Why Burberry's Noose hoodie needs to be called out

Burberry is the latest to join the fashion fray for completely inappropriate pieces.

In their latest show for London Fashion Week, they showed a look featuring a hoodie with neck chords tied as a noose.

While many are calling out the label for bringing a negative light to mental illness by glamorizing suicide, to People of Color, nooses represent something completely different.

Namely, the murder of Black people by lynching. More than 4400 African American men, women, and even children were hanged but also burned alive, shot, drowned, and beaten to death by white mobs between 1877 and 1950. The true number may never be known.

So prolific was the practice of lynching here in the United States, there is now an entire Museum and Memorial dedicated to the numerous and brutal murders.

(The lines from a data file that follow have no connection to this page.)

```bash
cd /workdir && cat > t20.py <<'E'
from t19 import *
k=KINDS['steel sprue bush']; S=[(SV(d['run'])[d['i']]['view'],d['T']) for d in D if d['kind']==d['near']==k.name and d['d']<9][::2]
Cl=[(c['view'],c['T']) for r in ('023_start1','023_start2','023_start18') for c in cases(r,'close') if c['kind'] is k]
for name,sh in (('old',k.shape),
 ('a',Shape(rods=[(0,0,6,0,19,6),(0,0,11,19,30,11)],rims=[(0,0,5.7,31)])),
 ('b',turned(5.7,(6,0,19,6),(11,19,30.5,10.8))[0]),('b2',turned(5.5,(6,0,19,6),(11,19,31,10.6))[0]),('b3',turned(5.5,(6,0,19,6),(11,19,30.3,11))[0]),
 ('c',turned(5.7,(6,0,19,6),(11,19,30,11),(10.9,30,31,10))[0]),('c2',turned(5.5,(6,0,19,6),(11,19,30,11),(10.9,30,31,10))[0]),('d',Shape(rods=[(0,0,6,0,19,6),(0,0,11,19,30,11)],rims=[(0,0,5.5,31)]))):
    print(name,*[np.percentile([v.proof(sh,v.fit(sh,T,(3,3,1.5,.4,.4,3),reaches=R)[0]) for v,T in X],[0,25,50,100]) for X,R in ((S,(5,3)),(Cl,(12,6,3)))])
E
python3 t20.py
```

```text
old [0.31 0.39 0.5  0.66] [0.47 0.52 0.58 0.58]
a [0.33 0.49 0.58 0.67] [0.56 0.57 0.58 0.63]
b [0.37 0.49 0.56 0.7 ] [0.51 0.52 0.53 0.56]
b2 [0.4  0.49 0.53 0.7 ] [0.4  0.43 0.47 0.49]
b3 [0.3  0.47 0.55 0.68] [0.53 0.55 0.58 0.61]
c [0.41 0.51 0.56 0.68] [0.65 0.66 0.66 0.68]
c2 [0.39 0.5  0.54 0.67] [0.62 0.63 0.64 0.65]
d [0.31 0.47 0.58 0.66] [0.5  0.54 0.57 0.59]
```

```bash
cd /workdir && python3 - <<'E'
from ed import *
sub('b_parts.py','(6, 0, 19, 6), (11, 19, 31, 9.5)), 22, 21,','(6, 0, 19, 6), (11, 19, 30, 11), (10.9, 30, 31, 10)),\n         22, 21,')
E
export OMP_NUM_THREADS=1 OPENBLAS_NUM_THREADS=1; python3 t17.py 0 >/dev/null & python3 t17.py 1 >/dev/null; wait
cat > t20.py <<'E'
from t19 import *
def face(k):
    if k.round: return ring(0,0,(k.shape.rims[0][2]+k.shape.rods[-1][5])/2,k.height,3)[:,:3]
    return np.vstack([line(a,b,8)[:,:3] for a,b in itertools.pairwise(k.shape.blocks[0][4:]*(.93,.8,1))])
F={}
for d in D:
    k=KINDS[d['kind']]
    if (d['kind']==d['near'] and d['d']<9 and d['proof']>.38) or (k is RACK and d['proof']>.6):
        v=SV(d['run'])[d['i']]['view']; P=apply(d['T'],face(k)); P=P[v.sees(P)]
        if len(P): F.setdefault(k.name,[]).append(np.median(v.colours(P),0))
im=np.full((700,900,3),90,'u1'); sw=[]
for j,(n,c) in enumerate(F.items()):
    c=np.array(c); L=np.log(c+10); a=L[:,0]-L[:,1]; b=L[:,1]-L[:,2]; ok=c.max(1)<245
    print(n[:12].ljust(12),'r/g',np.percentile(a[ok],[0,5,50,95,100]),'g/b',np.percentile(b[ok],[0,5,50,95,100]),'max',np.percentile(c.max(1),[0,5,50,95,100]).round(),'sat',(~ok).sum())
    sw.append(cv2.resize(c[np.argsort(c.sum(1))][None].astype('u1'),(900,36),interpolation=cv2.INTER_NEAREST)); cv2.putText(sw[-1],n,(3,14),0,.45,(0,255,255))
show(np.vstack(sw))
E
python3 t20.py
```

Actually located on the site of a former warehouse where Black men, women, and children were enslaved in Montgomery, Alabama, this narrative museum gives the tribute to the victims of the domestic slave trade, racial terrorism, Jim Crow, and so on.

This look that Burberry displayed is also reminiscent of another very public death, Trayvon Martin, who, because he had his hood up walking in the Floridian rain home from school, was publicly murdered. His murder never saw justice for taking his life. Trayvon was only seventeen years old. The hoodie has become a symbol here, a memorial for Trayvon and the many Black men and women murdered without justice.

To me, this Burberry hoodie highlighted both of these truths for the Black community and mocks it by attempting to make it aesthetic. But it comes as no surprise that this hoodie along with pieces of luxurious blackface have come along when they have. Anyone can see that racism has been unleashed and allowed to run rampant, new incidents from people of all positions are getting caught and the vile acts that Black people have been only telling the "post-racial" populous about for decades are now filling our feeds, timelines, and headlines. So why wouldn't a lynching hoodie come down the runways now?

I am also not surprised that Burberry would pull a stunt like this. After all, Black people have created culture, from hairstyles to the way we wear our clothes, slang and even music. It was only a matter of time before they got around to mocking our very pain, lynching being the capstone of it all.

Some will say this is a reach. People, mostly those outside of the community, will say that Black people are way to sensitive and that we are just looking for something to complain about. But as I have said from the jump, those who are outside of our communities have no right to tell those within the communities how we should feel about the things that hurt us. It is said that those who don't learn from the past are doomed to repeat it. Zora Neale Hurston said, "If you are silent about your pain, they’ll kill you and say you enjoyed it."

Well, we as Black people are learning from the past, and we will damn sure be silent no longer.